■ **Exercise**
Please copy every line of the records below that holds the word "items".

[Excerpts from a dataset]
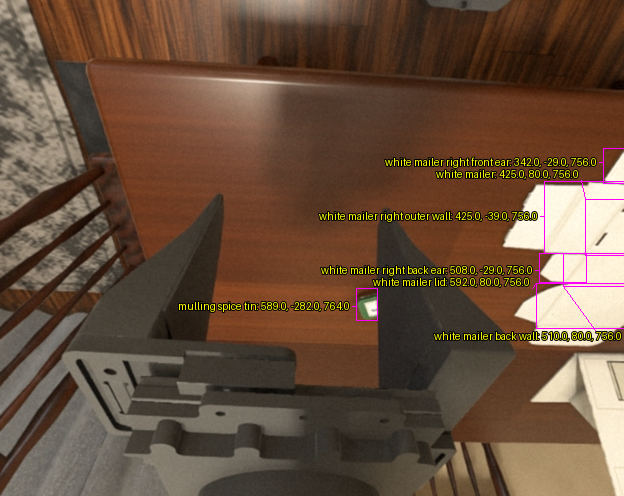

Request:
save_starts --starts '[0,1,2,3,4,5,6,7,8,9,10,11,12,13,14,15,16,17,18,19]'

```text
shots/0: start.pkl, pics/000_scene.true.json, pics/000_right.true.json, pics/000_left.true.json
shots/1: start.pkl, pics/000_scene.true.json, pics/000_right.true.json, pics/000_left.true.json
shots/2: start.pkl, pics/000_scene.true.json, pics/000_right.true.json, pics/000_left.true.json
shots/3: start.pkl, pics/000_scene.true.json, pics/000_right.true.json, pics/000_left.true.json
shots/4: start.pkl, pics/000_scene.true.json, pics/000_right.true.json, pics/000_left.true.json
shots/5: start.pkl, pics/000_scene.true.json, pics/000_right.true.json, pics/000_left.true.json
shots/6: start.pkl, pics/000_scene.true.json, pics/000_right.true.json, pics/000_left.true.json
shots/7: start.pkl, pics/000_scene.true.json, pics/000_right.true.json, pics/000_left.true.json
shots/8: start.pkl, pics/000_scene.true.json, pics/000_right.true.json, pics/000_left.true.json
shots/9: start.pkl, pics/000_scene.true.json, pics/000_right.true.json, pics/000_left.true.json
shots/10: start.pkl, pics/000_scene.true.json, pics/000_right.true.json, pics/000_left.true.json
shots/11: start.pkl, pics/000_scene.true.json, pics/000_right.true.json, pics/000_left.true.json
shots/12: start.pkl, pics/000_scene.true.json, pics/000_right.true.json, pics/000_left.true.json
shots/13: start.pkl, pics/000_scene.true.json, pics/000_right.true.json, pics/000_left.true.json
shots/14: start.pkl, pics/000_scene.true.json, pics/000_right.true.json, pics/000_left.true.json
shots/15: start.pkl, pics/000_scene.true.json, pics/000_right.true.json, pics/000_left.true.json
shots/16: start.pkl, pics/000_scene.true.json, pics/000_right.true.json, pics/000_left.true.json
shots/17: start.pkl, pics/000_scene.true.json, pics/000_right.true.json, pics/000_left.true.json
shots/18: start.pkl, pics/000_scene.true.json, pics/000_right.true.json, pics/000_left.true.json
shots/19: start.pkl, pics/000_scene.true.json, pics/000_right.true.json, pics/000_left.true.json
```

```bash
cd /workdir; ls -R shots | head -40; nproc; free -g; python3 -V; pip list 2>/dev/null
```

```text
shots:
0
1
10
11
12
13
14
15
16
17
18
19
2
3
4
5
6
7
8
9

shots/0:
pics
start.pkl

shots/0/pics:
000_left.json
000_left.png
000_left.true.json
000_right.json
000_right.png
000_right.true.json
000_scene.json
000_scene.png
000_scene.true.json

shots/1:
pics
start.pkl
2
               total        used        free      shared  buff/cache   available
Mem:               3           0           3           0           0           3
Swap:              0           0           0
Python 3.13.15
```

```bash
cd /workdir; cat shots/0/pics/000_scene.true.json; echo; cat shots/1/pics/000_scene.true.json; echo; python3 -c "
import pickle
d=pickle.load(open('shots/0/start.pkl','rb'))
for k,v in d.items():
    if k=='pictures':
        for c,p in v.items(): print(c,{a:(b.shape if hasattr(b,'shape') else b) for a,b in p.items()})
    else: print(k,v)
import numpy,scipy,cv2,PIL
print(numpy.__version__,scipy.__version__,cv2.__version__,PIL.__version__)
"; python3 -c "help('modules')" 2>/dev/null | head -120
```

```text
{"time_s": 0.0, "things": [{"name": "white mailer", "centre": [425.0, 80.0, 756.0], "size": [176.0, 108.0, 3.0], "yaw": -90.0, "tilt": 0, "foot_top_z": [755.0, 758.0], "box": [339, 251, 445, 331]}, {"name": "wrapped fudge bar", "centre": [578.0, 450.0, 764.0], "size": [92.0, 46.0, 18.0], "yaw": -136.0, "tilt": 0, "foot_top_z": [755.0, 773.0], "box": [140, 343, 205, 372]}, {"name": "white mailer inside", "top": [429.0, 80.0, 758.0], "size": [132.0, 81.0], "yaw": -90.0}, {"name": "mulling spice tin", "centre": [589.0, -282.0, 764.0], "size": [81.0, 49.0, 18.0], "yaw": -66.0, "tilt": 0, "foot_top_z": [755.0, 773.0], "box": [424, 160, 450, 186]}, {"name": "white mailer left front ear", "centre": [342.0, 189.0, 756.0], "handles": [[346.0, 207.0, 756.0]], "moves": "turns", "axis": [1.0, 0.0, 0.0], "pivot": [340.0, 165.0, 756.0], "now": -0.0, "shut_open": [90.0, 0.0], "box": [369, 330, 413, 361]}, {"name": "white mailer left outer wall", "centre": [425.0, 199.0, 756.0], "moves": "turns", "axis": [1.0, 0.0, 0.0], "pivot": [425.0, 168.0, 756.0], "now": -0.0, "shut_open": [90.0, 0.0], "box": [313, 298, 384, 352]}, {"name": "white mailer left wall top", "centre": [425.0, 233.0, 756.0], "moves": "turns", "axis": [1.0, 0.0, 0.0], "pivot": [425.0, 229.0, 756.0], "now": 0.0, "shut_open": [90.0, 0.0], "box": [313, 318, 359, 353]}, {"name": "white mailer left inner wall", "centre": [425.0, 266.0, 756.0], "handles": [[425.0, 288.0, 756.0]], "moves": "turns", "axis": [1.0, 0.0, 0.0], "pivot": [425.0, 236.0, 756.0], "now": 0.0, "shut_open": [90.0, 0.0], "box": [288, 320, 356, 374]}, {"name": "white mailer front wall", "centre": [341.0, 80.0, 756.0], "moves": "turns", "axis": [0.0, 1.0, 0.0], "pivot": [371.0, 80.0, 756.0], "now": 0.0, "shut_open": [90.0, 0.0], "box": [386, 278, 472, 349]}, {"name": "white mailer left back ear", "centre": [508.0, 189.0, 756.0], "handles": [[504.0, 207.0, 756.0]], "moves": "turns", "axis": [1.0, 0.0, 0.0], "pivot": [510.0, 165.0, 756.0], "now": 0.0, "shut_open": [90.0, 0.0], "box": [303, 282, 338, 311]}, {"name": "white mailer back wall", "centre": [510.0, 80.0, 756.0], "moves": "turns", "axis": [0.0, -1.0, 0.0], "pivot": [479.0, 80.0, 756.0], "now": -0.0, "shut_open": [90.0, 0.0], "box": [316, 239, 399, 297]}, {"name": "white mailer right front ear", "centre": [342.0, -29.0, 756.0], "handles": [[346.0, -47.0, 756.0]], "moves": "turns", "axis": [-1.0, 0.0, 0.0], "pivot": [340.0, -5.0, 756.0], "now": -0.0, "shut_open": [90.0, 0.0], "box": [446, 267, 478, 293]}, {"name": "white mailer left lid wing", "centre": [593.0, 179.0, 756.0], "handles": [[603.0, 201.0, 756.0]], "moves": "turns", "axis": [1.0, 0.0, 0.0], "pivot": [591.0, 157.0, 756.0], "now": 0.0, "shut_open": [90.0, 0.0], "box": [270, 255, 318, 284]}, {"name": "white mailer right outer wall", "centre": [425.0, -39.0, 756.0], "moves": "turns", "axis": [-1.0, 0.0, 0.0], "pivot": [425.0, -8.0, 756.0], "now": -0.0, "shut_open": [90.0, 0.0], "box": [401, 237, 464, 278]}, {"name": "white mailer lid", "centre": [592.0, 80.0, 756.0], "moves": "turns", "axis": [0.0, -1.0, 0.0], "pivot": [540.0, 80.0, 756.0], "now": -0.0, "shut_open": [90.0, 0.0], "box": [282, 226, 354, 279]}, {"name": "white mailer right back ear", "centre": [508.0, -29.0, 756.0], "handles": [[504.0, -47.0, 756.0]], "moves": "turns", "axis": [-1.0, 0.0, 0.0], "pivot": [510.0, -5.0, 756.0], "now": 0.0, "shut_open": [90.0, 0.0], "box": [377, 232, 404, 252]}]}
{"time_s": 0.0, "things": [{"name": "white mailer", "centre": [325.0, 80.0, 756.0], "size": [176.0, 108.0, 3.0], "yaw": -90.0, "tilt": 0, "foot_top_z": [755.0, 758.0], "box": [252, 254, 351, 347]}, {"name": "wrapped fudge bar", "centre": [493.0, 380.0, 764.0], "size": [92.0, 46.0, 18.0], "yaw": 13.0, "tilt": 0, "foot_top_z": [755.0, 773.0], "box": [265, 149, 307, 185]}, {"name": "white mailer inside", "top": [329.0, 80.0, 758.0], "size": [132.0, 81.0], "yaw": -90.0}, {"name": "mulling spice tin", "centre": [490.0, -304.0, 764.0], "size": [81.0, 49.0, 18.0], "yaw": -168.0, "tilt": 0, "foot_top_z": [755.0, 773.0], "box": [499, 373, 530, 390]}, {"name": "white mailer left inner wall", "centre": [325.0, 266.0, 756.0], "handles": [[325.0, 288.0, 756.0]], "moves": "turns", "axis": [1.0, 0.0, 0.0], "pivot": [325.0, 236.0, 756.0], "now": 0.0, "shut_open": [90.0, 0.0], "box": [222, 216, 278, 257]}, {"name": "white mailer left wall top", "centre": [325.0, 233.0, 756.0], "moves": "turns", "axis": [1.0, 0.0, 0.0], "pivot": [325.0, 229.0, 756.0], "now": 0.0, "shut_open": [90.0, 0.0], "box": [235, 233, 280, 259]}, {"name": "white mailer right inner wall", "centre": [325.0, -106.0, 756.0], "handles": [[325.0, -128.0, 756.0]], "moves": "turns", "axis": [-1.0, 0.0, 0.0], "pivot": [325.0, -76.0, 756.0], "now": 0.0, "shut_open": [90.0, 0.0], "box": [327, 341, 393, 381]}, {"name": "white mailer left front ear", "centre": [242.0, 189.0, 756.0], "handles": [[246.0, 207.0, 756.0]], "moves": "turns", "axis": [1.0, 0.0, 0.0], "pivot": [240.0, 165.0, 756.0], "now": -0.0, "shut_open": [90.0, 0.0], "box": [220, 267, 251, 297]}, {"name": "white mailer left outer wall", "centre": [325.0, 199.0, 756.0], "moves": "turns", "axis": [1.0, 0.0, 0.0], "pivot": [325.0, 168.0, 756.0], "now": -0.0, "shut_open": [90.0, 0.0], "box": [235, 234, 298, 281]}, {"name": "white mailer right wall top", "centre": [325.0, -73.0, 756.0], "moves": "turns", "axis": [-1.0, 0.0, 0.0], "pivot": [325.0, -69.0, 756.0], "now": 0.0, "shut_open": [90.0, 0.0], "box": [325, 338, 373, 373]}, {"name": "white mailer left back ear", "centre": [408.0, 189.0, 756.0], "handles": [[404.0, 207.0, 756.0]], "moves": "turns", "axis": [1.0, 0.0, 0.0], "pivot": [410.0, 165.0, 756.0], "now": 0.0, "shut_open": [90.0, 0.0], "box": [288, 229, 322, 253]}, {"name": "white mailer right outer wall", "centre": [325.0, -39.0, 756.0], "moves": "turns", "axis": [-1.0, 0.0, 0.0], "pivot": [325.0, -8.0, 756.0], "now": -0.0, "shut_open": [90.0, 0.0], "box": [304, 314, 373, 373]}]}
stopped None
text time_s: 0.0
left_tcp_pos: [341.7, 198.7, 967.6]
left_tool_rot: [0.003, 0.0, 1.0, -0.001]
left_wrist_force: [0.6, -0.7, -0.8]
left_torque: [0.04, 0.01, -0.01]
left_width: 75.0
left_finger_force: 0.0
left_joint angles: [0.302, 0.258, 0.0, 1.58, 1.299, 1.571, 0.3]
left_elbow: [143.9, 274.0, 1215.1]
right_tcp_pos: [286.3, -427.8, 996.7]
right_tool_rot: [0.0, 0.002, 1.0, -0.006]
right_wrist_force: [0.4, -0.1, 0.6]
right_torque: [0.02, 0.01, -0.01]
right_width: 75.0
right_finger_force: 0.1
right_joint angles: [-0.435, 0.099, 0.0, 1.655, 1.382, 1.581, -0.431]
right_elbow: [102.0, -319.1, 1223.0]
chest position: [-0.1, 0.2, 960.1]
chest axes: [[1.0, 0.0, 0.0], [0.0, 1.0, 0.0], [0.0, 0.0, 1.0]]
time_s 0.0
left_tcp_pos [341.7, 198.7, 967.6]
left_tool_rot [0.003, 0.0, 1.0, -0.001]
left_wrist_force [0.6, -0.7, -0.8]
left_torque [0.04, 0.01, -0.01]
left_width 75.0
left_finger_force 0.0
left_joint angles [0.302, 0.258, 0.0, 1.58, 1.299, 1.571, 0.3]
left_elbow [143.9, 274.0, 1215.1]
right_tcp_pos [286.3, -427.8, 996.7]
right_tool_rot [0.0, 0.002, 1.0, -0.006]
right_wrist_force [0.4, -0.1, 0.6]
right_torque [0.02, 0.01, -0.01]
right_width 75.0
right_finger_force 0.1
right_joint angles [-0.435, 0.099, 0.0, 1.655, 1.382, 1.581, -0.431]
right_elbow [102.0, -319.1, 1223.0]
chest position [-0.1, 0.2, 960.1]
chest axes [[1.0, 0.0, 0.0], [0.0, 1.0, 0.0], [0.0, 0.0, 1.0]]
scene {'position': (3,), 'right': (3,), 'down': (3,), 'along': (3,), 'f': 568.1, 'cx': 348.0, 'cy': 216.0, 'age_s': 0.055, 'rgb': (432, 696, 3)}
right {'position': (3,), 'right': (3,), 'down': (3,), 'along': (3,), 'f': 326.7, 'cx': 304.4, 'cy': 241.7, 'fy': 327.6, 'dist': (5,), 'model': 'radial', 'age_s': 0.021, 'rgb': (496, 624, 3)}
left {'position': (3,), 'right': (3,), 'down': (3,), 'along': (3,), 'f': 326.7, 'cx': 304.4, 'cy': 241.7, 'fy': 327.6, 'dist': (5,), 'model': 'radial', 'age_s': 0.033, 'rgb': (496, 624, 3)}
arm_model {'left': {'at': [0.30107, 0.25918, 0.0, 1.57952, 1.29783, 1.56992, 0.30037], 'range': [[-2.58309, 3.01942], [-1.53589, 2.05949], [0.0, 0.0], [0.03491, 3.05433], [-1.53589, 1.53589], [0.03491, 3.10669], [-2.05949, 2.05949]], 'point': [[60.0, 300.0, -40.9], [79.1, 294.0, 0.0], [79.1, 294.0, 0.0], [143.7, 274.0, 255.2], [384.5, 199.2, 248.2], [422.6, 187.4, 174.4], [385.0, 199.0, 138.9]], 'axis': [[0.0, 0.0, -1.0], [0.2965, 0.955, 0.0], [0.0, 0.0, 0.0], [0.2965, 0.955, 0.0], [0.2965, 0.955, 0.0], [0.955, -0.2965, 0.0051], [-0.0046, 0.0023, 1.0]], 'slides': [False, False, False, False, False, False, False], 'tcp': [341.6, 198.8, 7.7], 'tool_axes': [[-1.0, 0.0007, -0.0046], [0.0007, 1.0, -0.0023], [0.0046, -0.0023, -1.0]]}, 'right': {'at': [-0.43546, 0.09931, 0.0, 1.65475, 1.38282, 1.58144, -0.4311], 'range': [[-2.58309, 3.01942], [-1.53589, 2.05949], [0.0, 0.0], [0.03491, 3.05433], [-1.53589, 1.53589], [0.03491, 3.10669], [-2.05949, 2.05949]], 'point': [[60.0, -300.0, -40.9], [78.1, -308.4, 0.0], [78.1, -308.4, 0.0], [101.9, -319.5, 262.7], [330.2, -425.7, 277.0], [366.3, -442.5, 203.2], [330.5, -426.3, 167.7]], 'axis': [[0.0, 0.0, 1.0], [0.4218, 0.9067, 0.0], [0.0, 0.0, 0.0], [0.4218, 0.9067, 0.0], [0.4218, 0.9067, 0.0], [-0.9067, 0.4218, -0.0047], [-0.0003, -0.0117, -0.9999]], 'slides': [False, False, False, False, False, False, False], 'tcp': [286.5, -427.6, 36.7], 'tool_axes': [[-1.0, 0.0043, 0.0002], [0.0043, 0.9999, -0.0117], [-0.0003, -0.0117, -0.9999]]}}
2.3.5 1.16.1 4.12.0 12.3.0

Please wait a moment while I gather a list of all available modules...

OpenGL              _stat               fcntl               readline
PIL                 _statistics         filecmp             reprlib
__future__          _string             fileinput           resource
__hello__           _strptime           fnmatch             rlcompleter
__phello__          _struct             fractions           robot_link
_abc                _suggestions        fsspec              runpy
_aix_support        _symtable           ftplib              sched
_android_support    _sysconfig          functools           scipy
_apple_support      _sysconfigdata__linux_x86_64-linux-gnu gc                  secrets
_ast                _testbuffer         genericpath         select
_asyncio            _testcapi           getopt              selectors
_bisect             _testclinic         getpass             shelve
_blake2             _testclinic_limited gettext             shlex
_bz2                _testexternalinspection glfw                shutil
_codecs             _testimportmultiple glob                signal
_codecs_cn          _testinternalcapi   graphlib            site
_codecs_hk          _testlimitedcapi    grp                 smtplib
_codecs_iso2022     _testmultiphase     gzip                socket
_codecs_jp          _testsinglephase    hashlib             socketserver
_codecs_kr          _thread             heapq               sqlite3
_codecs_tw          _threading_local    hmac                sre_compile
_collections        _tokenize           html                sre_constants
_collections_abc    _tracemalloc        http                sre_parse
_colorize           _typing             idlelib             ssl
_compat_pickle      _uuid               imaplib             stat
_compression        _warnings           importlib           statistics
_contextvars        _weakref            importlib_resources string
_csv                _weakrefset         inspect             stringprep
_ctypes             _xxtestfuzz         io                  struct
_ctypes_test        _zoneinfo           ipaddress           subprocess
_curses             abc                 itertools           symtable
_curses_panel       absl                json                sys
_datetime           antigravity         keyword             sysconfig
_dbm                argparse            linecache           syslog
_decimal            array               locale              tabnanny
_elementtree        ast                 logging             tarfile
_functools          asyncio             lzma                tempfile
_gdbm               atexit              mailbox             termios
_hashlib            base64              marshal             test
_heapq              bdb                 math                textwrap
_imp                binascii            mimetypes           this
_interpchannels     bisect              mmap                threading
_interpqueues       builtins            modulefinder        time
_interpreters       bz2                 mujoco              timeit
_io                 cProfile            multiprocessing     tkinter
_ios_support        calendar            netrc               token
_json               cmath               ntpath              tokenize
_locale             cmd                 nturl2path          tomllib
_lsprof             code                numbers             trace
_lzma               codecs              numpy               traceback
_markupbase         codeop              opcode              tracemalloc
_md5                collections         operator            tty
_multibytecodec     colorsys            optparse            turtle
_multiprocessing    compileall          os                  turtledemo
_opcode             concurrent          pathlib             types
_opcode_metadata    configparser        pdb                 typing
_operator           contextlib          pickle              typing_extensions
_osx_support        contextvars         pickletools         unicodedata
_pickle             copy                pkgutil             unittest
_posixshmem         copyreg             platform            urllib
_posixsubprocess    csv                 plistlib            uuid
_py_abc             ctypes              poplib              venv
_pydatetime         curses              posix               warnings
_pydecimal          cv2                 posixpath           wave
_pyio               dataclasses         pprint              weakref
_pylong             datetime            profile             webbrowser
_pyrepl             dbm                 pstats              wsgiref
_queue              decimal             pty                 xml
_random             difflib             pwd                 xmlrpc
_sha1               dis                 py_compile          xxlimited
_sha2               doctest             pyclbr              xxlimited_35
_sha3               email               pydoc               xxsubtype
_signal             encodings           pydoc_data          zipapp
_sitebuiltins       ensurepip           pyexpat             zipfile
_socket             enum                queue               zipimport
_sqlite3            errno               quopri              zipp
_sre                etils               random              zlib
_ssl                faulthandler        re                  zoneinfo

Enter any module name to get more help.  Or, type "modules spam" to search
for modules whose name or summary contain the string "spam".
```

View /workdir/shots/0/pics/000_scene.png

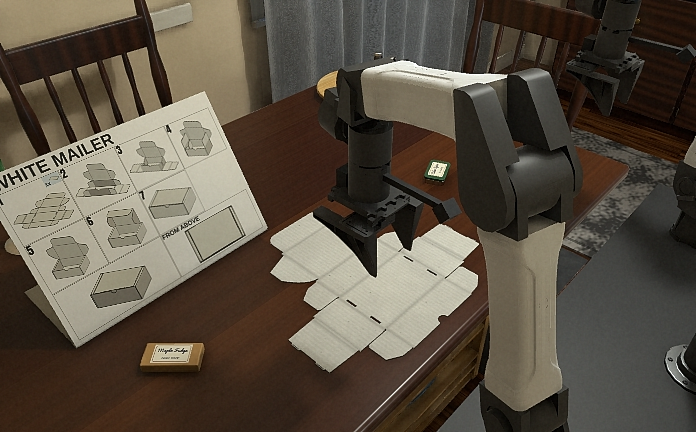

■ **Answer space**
for k,v in d.items():
        for c,p in v.items(): print(c,{a:(b.shape if hasattr(b,'shape') else b) for a,b in p.items()})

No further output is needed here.